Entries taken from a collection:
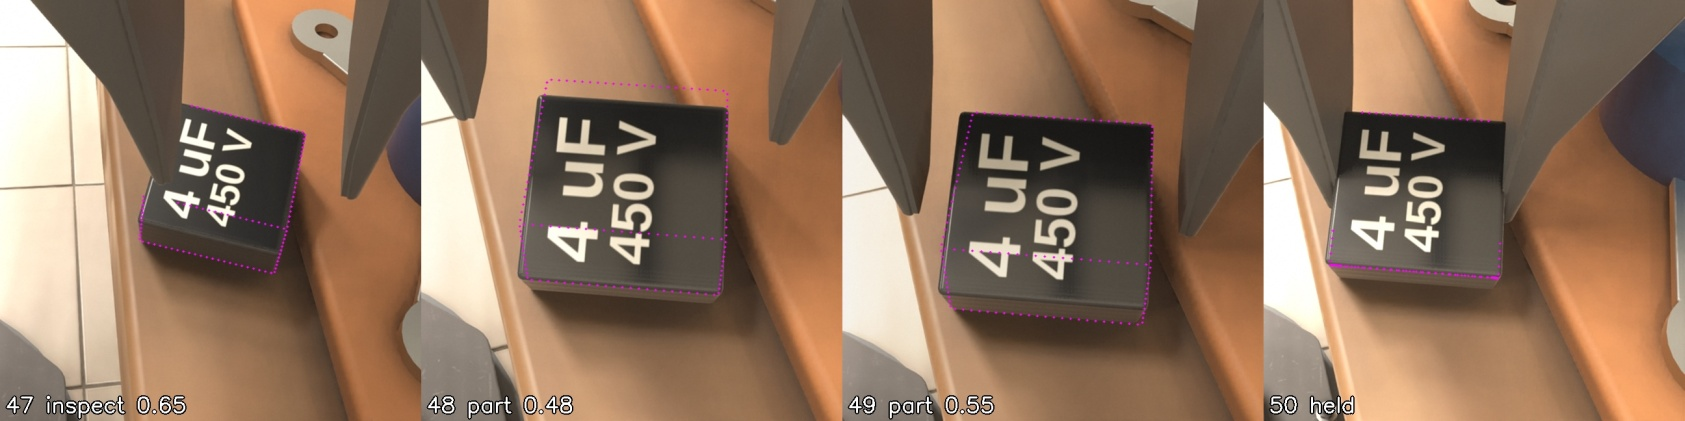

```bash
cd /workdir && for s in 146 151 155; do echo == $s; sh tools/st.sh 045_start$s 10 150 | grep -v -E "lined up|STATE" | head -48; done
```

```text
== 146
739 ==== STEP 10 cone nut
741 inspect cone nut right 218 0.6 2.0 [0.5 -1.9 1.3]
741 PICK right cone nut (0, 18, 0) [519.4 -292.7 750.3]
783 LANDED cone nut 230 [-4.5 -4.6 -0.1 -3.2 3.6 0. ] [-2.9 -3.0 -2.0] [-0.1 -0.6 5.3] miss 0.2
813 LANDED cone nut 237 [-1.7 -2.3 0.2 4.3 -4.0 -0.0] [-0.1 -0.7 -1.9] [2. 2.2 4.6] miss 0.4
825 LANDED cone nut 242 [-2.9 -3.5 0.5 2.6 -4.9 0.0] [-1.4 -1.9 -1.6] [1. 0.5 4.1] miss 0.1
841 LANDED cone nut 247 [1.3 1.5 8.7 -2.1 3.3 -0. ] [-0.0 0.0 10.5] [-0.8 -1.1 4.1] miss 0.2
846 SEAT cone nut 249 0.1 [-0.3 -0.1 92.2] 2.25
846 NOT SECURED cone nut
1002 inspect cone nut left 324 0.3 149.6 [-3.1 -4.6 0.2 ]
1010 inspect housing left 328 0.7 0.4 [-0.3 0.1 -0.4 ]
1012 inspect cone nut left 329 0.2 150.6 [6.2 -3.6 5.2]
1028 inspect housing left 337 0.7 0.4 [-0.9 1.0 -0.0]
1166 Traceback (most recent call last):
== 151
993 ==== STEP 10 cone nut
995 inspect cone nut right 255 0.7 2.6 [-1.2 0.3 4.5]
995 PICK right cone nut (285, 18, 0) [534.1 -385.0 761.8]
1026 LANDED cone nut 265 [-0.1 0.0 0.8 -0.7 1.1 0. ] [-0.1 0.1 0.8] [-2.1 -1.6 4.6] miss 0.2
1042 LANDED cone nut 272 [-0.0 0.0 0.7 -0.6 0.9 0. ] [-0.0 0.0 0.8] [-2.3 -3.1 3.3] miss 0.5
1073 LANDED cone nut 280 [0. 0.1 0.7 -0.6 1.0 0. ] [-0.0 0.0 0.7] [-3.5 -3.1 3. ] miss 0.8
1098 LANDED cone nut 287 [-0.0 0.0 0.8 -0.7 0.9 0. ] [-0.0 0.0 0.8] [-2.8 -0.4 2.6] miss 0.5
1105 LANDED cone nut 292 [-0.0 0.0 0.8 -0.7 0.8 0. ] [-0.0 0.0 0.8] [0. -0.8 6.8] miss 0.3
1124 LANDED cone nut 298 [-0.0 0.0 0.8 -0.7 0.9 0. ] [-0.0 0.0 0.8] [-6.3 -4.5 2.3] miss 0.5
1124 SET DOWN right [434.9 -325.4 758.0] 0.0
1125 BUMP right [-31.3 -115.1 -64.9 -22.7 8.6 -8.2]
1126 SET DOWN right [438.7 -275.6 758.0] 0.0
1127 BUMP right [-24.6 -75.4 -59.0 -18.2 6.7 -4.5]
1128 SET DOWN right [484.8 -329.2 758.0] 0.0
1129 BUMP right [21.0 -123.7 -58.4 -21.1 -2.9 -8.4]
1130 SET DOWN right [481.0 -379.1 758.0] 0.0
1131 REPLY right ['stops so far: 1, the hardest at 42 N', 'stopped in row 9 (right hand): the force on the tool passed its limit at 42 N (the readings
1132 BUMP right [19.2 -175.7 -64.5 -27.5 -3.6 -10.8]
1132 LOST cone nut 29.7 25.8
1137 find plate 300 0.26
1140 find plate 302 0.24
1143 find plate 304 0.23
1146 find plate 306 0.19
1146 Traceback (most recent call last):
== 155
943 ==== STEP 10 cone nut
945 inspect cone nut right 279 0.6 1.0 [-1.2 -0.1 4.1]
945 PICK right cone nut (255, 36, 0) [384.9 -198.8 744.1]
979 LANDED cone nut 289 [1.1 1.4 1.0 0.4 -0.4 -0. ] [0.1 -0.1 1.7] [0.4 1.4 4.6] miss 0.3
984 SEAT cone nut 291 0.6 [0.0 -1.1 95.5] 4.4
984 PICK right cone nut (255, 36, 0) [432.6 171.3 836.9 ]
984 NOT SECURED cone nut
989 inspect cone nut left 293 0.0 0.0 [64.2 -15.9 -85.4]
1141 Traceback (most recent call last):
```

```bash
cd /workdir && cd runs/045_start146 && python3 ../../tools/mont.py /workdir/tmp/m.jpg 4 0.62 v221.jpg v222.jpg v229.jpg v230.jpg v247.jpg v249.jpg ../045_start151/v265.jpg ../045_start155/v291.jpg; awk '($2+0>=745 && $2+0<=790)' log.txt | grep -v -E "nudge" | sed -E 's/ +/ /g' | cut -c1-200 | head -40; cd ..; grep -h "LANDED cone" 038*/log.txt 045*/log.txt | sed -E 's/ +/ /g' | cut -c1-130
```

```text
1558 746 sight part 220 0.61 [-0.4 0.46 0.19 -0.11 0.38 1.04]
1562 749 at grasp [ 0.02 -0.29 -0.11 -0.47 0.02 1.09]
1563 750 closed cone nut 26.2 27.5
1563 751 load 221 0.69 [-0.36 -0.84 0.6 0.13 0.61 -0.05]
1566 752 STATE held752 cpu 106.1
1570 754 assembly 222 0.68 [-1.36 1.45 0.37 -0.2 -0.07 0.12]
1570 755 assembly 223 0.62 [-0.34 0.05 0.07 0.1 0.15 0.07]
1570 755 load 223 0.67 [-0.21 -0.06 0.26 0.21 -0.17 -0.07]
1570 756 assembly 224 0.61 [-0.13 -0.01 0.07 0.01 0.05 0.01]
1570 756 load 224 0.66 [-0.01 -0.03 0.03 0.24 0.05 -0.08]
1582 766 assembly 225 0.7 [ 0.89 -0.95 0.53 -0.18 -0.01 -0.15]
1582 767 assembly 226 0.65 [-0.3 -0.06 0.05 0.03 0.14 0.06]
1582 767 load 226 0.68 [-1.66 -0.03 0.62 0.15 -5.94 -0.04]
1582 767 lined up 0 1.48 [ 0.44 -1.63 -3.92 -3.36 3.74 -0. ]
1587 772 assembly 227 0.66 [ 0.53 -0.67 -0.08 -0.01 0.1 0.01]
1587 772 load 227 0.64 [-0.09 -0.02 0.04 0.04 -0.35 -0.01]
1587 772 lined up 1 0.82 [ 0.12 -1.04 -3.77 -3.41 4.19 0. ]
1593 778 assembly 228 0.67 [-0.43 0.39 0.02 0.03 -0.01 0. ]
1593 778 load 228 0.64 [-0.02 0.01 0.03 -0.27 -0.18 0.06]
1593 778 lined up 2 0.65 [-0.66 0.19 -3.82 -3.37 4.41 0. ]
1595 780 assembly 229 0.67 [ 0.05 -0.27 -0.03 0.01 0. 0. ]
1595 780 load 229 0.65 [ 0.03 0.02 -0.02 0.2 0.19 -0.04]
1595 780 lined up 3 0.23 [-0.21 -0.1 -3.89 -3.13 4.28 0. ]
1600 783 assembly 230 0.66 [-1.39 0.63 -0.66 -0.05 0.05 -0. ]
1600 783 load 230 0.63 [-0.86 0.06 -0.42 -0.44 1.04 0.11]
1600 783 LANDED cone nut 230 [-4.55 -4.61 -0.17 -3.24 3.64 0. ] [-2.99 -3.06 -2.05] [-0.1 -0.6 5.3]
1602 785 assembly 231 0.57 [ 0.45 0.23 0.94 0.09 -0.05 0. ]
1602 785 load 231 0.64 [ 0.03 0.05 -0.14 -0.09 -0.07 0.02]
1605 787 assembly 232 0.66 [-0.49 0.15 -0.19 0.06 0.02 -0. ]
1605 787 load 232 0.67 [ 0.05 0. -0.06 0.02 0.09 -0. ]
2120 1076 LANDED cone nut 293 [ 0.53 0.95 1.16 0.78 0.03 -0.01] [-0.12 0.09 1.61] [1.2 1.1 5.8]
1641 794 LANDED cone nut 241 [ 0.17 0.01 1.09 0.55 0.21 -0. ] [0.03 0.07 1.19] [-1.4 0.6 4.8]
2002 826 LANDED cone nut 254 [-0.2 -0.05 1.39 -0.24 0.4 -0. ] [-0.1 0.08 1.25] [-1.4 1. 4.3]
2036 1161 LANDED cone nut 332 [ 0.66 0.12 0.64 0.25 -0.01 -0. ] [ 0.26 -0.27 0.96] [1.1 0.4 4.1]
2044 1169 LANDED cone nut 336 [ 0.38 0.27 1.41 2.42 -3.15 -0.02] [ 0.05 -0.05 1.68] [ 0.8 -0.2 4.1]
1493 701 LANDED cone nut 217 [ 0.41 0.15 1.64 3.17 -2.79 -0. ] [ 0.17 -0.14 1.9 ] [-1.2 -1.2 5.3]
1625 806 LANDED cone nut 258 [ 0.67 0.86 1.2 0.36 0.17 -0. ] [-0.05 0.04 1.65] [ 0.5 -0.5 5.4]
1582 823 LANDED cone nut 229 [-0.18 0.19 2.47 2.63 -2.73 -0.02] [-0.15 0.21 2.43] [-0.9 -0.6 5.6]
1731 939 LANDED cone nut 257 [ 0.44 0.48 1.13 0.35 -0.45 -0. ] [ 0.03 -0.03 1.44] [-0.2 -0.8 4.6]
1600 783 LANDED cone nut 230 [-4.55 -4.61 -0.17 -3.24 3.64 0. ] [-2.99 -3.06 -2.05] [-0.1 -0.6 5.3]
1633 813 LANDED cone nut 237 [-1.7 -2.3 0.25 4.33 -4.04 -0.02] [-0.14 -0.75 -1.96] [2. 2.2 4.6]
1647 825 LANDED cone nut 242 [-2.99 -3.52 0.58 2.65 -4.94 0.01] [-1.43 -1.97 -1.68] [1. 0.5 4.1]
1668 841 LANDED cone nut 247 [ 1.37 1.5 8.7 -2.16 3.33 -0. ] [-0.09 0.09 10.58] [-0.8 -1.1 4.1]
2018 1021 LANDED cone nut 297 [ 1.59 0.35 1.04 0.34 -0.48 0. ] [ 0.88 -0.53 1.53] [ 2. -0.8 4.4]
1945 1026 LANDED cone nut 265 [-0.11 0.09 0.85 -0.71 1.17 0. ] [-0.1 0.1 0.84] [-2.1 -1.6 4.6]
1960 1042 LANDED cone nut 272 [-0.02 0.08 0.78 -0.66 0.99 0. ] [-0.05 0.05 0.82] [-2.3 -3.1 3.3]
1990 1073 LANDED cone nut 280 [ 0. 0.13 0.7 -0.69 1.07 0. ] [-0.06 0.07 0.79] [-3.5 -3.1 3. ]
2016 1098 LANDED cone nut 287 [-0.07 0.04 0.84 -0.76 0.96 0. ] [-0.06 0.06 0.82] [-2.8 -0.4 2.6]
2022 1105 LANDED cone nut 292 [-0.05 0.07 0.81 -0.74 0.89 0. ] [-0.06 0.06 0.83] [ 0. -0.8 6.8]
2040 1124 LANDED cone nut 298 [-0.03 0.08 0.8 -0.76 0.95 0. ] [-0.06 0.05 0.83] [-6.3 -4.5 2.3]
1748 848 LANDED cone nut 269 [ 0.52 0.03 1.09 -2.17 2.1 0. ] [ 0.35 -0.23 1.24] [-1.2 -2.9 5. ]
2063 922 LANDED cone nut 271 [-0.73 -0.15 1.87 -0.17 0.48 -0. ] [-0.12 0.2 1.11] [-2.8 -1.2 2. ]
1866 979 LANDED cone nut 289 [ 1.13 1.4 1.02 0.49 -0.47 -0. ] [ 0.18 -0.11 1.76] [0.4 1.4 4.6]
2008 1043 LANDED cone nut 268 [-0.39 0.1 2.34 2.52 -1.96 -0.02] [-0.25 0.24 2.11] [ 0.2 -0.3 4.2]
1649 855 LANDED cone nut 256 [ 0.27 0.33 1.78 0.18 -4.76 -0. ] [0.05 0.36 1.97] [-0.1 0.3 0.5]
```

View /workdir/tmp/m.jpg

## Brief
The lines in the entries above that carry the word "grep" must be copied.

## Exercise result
cd /workdir && for s in 146 151 155; do echo == $s; sh tools/st.sh 045_start$s 10 150 | grep -v -E "lined up|STATE" | head -48; done
cd /workdir && cd runs/045_start146 && python3 ../../tools/mont.py /workdir/tmp/m.jpg 4 0.62 v221.jpg v222.jpg v229.jpg v230.jpg v247.jpg v249.jpg ../045_start151/v265.jpg ../045_start155/v291.jpg; awk '($2+0>=745 && $2+0<=790)' log.txt | grep -v -E "nudge" | sed -E 's/ +/ /g' | cut -c1-200 | head -40; cd ..; grep -h "LANDED cone" 038*/log.txt 045*/log.txt | sed -E 's/ +/ /g' | cut -c1-130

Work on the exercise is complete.